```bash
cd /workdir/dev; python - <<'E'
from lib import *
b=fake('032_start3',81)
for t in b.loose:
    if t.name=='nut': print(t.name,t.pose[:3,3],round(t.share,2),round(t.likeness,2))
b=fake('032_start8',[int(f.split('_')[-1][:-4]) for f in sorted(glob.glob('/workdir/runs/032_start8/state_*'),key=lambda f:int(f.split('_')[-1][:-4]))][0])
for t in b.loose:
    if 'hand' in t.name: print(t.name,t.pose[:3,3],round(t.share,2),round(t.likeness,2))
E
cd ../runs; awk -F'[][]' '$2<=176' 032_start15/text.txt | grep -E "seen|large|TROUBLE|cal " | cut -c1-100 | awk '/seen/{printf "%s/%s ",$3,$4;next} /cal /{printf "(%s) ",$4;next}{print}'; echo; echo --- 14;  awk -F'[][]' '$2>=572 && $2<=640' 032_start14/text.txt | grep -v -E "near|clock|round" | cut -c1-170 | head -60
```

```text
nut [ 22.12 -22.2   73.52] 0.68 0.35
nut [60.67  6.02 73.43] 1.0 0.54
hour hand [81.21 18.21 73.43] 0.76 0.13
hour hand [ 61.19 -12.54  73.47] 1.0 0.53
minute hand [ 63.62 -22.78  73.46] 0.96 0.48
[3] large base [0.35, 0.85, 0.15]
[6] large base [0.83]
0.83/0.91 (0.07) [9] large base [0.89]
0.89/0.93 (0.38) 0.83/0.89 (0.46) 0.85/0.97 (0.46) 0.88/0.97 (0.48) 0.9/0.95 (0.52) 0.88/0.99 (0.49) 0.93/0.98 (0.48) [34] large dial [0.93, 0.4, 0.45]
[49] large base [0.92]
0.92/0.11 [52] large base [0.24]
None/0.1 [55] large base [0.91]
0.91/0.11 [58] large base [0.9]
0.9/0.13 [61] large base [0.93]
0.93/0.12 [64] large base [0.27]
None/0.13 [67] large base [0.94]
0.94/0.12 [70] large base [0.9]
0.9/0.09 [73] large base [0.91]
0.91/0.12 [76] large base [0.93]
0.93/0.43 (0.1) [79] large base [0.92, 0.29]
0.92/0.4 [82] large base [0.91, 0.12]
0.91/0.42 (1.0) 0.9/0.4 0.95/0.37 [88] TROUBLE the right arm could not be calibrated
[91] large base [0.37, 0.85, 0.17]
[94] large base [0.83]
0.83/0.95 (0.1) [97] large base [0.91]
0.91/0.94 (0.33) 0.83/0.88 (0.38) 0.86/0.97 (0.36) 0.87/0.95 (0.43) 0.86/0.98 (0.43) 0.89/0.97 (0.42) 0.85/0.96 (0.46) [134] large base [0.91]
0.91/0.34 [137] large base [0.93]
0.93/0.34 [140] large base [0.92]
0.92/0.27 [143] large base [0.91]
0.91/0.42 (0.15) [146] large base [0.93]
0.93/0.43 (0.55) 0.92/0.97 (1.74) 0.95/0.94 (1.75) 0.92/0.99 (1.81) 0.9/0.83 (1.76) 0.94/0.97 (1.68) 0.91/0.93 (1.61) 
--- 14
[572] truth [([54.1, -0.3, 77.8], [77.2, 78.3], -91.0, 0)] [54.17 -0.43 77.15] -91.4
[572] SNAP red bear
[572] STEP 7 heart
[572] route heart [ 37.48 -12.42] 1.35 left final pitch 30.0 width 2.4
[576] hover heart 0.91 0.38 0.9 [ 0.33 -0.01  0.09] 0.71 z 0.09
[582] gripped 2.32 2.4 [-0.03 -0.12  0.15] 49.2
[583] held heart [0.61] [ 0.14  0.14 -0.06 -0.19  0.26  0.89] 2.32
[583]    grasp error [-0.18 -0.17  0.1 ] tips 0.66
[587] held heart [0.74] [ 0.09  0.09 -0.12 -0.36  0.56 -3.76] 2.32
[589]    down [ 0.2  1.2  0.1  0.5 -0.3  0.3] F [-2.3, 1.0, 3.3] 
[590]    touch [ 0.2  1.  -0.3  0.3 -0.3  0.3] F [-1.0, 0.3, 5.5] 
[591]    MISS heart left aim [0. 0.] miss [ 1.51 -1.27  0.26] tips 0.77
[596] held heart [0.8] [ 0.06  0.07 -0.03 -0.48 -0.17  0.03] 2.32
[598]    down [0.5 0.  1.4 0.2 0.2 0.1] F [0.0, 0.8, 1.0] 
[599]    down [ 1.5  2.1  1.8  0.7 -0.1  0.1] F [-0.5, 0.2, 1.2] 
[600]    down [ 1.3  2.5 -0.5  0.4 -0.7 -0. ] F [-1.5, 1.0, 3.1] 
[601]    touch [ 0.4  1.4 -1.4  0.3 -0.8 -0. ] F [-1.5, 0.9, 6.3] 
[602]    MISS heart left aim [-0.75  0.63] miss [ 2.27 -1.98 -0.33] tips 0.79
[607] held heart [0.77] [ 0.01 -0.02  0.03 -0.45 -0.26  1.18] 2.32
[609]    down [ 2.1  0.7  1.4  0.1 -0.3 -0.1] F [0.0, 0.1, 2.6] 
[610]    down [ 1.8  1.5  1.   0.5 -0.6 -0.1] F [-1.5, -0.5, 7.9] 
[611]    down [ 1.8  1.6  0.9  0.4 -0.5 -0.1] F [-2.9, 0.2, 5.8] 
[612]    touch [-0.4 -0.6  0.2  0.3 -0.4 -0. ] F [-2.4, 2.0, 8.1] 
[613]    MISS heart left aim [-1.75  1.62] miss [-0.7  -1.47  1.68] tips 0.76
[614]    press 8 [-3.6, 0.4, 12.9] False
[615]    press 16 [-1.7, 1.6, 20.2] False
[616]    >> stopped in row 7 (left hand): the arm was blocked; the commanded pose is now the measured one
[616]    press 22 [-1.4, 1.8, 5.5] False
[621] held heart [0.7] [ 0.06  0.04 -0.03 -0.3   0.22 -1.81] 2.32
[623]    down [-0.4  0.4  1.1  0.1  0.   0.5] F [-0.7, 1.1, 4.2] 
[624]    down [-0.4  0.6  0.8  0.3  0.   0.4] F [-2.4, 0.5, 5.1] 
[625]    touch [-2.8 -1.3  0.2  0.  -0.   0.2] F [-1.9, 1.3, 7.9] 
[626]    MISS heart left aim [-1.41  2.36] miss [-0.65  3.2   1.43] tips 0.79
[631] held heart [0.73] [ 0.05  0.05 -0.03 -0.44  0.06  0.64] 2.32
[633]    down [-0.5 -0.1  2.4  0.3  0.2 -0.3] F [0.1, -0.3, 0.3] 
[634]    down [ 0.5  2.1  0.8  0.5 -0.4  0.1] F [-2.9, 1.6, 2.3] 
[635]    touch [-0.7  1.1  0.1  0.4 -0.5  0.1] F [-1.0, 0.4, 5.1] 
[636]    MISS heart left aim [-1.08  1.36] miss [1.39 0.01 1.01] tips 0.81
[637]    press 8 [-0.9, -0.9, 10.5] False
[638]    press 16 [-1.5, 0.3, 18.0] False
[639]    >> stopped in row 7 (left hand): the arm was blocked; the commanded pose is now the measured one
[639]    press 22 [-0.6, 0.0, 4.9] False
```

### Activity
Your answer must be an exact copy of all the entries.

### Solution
```bash
cd /workdir/dev; python - <<'E'
from lib import *
b=fake('032_start3',81)
for t in b.loose:
    if t.name=='nut': print(t.name,t.pose[:3,3],round(t.share,2),round(t.likeness,2))
b=fake('032_start8',[int(f.split('_')[-1][:-4]) for f in sorted(glob.glob('/workdir/runs/032_start8/state_*'),key=lambda f:int(f.split('_')[-1][:-4]))][0])
for t in b.loose:
    if 'hand' in t.name: print(t.name,t.pose[:3,3],round(t.share,2),round(t.likeness,2))
E
cd ../runs; awk -F'[][]' '$2<=176' 032_start15/text.txt | grep -E "seen|large|TROUBLE|cal " | cut -c1-100 | awk '/seen/{printf "%s/%s ",$3,$4;next} /cal /{printf "(%s) ",$4;next}{print}'; echo; echo --- 14;  awk -F'[][]' '$2>=572 && $2<=640' 032_start14/text.txt | grep -v -E "near|clock|round" | cut -c1-170 | head -60
```

```text
nut [ 22.12 -22.2   73.52] 0.68 0.35
nut [60.67  6.02 73.43] 1.0 0.54
hour hand [81.21 18.21 73.43] 0.76 0.13
hour hand [ 61.19 -12.54  73.47] 1.0 0.53
minute hand [ 63.62 -22.78  73.46] 0.96 0.48
[3] large base [0.35, 0.85, 0.15]
[6] large base [0.83]
0.83/0.91 (0.07) [9] large base [0.89]
0.89/0.93 (0.38) 0.83/0.89 (0.46) 0.85/0.97 (0.46) 0.88/0.97 (0.48) 0.9/0.95 (0.52) 0.88/0.99 (0.49) 0.93/0.98 (0.48) [34] large dial [0.93, 0.4, 0.45]
[49] large base [0.92]
0.92/0.11 [52] large base [0.24]
None/0.1 [55] large base [0.91]
0.91/0.11 [58] large base [0.9]
0.9/0.13 [61] large base [0.93]
0.93/0.12 [64] large base [0.27]
None/0.13 [67] large base [0.94]
0.94/0.12 [70] large base [0.9]
0.9/0.09 [73] large base [0.91]
0.91/0.12 [76] large base [0.93]
0.93/0.43 (0.1) [79] large base [0.92, 0.29]
0.92/0.4 [82] large base [0.91, 0.12]
0.91/0.42 (1.0) 0.9/0.4 0.95/0.37 [88] TROUBLE the right arm could not be calibrated
[91] large base [0.37, 0.85, 0.17]
[94] large base [0.83]
0.83/0.95 (0.1) [97] large base [0.91]
0.91/0.94 (0.33) 0.83/0.88 (0.38) 0.86/0.97 (0.36) 0.87/0.95 (0.43) 0.86/0.98 (0.43) 0.89/0.97 (0.42) 0.85/0.96 (0.46) [134] large base [0.91]
0.91/0.34 [137] large base [0.93]
0.93/0.34 [140] large base [0.92]
0.92/0.27 [143] large base [0.91]
0.91/0.42 (0.15) [146] large base [0.93]
0.93/0.43 (0.55) 0.92/0.97 (1.74) 0.95/0.94 (1.75) 0.92/0.99 (1.81) 0.9/0.83 (1.76) 0.94/0.97 (1.68) 0.91/0.93 (1.61) 
--- 14
[572] truth [([54.1, -0.3, 77.8], [77.2, 78.3], -91.0, 0)] [54.17 -0.43 77.15] -91.4
[572] SNAP red bear
[572] STEP 7 heart
[572] route heart [ 37.48 -12.42] 1.35 left final pitch 30.0 width 2.4
[576] hover heart 0.91 0.38 0.9 [ 0.33 -0.01  0.09] 0.71 z 0.09
[582] gripped 2.32 2.4 [-0.03 -0.12  0.15] 49.2
[583] held heart [0.61] [ 0.14  0.14 -0.06 -0.19  0.26  0.89] 2.32
[583]    grasp error [-0.18 -0.17  0.1 ] tips 0.66
[587] held heart [0.74] [ 0.09  0.09 -0.12 -0.36  0.56 -3.76] 2.32
[589]    down [ 0.2  1.2  0.1  0.5 -0.3  0.3] F [-2.3, 1.0, 3.3] 
[590]    touch [ 0.2  1.  -0.3  0.3 -0.3  0.3] F [-1.0, 0.3, 5.5] 
[591]    MISS heart left aim [0. 0.] miss [ 1.51 -1.27  0.26] tips 0.77
[596] held heart [0.8] [ 0.06  0.07 -0.03 -0.48 -0.17  0.03] 2.32
[598]    down [0.5 0.  1.4 0.2 0.2 0.1] F [0.0, 0.8, 1.0] 
[599]    down [ 1.5  2.1  1.8  0.7 -0.1  0.1] F [-0.5, 0.2, 1.2] 
[600]    down [ 1.3  2.5 -0.5  0.4 -0.7 -0. ] F [-1.5, 1.0, 3.1] 
[601]    touch [ 0.4  1.4 -1.4  0.3 -0.8 -0. ] F [-1.5, 0.9, 6.3] 
[602]    MISS heart left aim [-0.75  0.63] miss [ 2.27 -1.98 -0.33] tips 0.79
[607] held heart [0.77] [ 0.01 -0.02  0.03 -0.45 -0.26  1.18] 2.32
[609]    down [ 2.1  0.7  1.4  0.1 -0.3 -0.1] F [0.0, 0.1, 2.6] 
[610]    down [ 1.8  1.5  1.   0.5 -0.6 -0.1] F [-1.5, -0.5, 7.9] 
[611]    down [ 1.8  1.6  0.9  0.4 -0.5 -0.1] F [-2.9, 0.2, 5.8] 
[612]    touch [-0.4 -0.6  0.2  0.3 -0.4 -0. ] F [-2.4, 2.0, 8.1] 
[613]    MISS heart left aim [-1.75  1.62] miss [-0.7  -1.47  1.68] tips 0.76
[614]    press 8 [-3.6, 0.4, 12.9] False
[615]    press 16 [-1.7, 1.6, 20.2] False
[616]    >> stopped in row 7 (left hand): the arm was blocked; the commanded pose is now the measured one
[616]    press 22 [-1.4, 1.8, 5.5] False
[621] held heart [0.7] [ 0.06  0.04 -0.03 -0.3   0.22 -1.81] 2.32
[623]    down [-0.4  0.4  1.1  0.1  0.   0.5] F [-0.7, 1.1, 4.2] 
[624]    down [-0.4  0.6  0.8  0.3  0.   0.4] F [-2.4, 0.5, 5.1] 
[625]    touch [-2.8 -1.3  0.2  0.  -0.   0.2] F [-1.9, 1.3, 7.9] 
[626]    MISS heart left aim [-1.41  2.36] miss [-0.65  3.2   1.43] tips 0.79
[631] held heart [0.73] [ 0.05  0.05 -0.03 -0.44  0.06  0.64] 2.32
[633]    down [-0.5 -0.1  2.4  0.3  0.2 -0.3] F [0.1, -0.3, 0.3] 
[634]    down [ 0.5  2.1  0.8  0.5 -0.4  0.1] F [-2.9, 1.6, 2.3] 
[635]    touch [-0.7  1.1  0.1  0.4 -0.5  0.1] F [-1.0, 0.4, 5.1] 
[636]    MISS heart left aim [-1.08  1.36] miss [1.39 0.01 1.01] tips 0.81
[637]    press 8 [-0.9, -0.9, 10.5] False
[638]    press 16 [-1.5, 0.3, 18.0] False
[639]    >> stopped in row 7 (left hand): the arm was blocked; the commanded pose is now the measured one
[639]    press 22 [-0.6, 0.0, 4.9] False
```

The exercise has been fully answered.